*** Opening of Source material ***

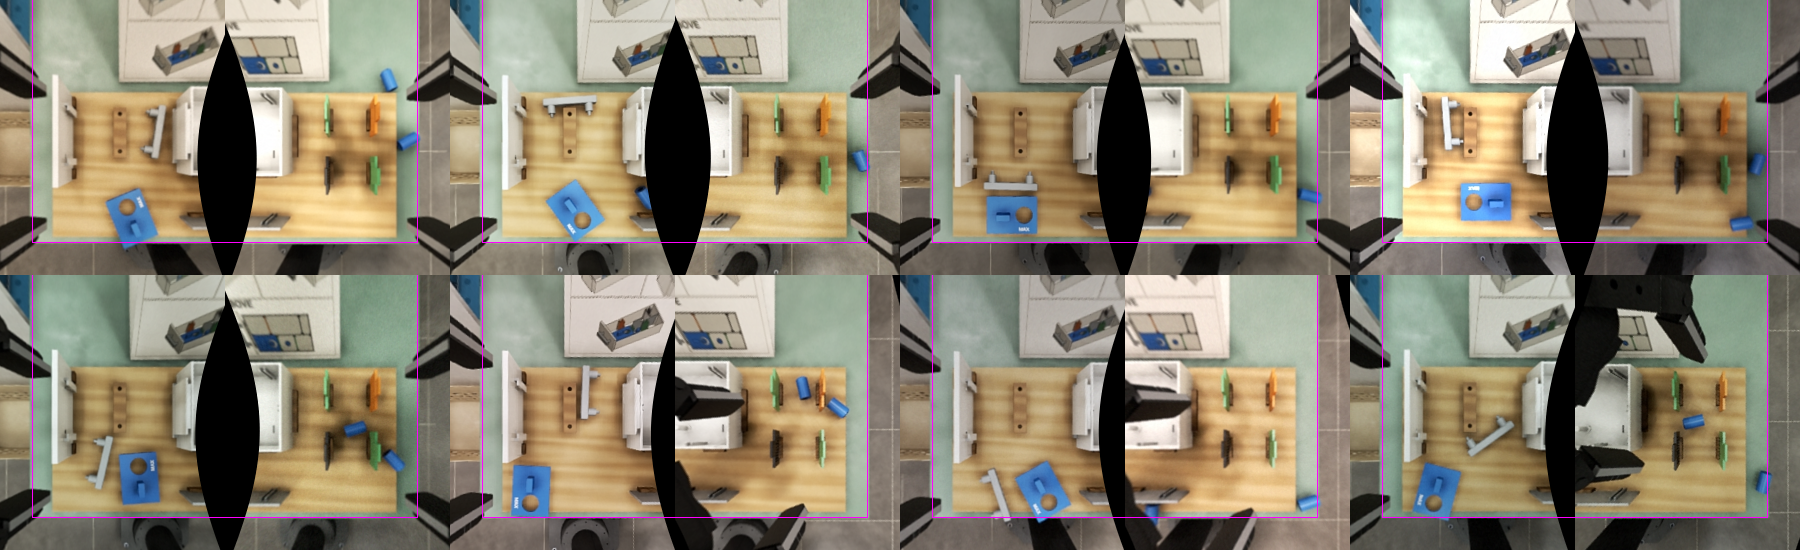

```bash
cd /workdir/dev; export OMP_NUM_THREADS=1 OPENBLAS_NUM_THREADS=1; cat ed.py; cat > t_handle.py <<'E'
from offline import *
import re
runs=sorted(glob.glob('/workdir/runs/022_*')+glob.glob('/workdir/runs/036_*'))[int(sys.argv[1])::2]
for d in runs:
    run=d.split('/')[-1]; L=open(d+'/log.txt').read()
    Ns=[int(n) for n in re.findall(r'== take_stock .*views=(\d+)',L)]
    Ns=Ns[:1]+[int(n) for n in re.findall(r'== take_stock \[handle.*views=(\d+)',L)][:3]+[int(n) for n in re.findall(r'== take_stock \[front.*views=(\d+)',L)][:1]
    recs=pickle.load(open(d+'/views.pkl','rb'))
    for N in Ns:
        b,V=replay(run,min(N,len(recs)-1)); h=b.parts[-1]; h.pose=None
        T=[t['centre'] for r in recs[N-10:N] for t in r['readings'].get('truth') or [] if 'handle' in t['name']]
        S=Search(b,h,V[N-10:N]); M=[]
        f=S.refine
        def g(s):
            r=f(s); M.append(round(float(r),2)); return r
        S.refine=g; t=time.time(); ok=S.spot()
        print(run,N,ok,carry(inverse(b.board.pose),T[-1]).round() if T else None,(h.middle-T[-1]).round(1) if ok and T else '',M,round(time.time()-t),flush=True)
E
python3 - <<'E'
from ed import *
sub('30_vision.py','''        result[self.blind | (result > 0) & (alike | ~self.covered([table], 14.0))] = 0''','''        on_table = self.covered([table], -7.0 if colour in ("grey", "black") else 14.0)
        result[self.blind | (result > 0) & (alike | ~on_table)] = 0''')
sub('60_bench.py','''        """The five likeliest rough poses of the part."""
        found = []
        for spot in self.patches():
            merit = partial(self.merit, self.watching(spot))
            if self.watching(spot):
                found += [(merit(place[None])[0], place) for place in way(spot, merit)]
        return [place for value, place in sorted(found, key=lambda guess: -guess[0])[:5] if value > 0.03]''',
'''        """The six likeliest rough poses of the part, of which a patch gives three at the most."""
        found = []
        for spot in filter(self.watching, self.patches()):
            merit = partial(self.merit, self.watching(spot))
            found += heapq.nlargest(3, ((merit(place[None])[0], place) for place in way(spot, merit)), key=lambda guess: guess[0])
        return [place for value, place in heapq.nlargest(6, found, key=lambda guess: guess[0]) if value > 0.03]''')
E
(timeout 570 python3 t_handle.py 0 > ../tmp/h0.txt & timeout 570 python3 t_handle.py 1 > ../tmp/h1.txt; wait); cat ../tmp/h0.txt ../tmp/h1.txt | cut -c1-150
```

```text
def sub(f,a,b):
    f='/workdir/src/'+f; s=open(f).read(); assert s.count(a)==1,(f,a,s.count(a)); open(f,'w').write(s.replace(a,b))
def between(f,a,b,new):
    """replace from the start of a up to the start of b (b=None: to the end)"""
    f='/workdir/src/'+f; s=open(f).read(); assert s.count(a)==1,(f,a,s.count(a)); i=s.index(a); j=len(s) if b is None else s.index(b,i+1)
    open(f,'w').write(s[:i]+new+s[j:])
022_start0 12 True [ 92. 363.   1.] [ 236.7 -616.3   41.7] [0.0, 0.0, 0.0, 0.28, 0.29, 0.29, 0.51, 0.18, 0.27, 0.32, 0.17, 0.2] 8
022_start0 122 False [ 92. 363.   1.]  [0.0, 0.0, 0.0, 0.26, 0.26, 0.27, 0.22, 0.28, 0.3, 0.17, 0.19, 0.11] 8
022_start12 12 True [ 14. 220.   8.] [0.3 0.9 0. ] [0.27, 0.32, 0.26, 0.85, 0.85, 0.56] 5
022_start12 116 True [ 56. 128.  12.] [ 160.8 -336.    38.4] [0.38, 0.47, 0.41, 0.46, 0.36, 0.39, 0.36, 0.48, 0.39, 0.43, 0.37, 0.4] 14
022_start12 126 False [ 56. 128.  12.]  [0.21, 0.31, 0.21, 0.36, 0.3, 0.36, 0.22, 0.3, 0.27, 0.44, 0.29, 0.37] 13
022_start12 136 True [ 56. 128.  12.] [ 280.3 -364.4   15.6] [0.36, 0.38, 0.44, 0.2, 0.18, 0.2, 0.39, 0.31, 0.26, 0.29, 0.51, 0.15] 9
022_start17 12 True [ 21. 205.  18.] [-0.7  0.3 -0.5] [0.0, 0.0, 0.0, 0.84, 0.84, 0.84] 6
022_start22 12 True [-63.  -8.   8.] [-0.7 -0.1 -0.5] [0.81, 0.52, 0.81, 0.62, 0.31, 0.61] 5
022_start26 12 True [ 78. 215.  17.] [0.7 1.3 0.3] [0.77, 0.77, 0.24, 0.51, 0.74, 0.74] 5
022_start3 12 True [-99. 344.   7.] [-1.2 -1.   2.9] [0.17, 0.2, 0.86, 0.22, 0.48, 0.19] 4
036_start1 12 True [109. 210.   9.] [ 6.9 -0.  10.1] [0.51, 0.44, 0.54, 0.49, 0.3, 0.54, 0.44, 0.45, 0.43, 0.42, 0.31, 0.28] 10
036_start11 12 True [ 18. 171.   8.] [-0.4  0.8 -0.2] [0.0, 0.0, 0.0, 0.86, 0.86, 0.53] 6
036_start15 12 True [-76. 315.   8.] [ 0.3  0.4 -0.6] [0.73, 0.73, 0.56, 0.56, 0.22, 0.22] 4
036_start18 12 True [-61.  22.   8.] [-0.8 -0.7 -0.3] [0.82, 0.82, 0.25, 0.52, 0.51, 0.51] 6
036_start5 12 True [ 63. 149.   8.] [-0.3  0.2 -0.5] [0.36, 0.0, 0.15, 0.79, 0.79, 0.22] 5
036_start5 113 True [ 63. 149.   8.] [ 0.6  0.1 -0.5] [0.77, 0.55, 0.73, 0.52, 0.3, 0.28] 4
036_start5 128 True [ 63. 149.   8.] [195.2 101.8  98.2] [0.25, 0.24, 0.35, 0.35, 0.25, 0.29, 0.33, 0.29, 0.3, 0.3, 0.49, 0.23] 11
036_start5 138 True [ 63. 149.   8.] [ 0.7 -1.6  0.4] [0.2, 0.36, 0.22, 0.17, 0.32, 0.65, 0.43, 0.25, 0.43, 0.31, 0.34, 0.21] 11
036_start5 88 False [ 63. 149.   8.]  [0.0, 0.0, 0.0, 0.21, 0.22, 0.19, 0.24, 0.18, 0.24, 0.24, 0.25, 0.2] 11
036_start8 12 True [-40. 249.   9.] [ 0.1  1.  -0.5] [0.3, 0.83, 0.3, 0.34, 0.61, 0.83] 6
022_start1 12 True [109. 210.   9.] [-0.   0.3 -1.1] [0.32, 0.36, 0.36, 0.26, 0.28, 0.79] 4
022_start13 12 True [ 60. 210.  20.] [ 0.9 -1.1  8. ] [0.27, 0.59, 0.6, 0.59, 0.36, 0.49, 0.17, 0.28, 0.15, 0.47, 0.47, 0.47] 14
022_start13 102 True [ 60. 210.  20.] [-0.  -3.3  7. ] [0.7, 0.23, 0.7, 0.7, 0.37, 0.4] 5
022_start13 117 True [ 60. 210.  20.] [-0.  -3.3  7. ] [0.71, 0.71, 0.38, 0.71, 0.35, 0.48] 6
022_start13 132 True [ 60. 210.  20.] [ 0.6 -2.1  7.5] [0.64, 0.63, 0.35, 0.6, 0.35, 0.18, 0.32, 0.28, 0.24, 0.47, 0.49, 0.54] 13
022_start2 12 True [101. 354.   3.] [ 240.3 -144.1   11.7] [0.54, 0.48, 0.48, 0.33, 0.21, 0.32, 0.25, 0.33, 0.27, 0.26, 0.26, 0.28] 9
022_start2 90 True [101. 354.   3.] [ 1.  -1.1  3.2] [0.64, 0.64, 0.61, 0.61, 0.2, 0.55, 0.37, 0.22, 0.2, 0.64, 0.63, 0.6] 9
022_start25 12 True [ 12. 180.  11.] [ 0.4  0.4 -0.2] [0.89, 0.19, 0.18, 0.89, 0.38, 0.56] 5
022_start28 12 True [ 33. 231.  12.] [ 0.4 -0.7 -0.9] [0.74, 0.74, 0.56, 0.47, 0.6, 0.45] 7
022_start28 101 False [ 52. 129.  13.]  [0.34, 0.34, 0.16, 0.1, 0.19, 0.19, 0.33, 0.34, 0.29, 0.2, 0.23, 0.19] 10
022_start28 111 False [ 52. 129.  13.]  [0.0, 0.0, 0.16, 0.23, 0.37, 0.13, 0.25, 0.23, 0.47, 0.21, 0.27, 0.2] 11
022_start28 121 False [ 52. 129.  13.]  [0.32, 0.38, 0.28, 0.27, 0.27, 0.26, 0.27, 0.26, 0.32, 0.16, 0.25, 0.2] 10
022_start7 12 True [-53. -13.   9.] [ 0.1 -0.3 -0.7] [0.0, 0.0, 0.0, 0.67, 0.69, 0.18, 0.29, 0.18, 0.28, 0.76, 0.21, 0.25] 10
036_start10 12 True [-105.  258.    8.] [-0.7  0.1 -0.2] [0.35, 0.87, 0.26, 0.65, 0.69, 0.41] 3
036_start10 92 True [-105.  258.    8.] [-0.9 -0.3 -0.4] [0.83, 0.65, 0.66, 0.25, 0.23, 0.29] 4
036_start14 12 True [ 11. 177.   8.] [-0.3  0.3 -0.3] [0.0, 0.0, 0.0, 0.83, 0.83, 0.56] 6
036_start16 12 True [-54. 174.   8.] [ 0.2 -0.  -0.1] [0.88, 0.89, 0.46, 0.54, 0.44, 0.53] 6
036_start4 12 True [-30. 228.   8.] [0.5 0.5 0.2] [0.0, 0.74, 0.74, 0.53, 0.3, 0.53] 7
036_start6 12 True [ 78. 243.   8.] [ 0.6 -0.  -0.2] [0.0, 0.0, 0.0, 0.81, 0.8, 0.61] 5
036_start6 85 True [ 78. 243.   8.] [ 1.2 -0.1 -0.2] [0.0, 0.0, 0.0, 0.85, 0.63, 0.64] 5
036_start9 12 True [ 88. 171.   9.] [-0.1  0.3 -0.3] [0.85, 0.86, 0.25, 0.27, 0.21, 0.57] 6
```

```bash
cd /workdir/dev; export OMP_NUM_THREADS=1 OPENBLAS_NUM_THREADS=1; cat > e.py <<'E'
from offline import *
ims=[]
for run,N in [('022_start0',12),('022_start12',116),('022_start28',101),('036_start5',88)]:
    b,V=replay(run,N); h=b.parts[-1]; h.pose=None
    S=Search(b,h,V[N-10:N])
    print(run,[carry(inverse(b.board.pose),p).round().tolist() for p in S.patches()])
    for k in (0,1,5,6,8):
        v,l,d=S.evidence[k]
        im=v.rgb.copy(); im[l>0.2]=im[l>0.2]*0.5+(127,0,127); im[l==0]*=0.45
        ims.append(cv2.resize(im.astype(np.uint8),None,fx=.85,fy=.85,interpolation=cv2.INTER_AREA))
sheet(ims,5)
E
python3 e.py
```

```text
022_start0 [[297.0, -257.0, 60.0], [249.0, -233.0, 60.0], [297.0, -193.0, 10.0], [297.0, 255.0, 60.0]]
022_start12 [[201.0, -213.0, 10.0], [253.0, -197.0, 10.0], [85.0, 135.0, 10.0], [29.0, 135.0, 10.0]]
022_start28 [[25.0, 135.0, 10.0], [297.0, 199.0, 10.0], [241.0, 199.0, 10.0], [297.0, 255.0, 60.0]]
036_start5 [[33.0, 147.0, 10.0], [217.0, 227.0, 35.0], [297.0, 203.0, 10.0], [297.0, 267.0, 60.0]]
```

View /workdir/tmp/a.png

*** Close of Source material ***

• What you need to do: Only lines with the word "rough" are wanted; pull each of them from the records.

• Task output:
sub('60_bench.py','''        """The five likeliest rough poses of the part."""
'''        """The six likeliest rough poses of the part, of which a patch gives three at the most."""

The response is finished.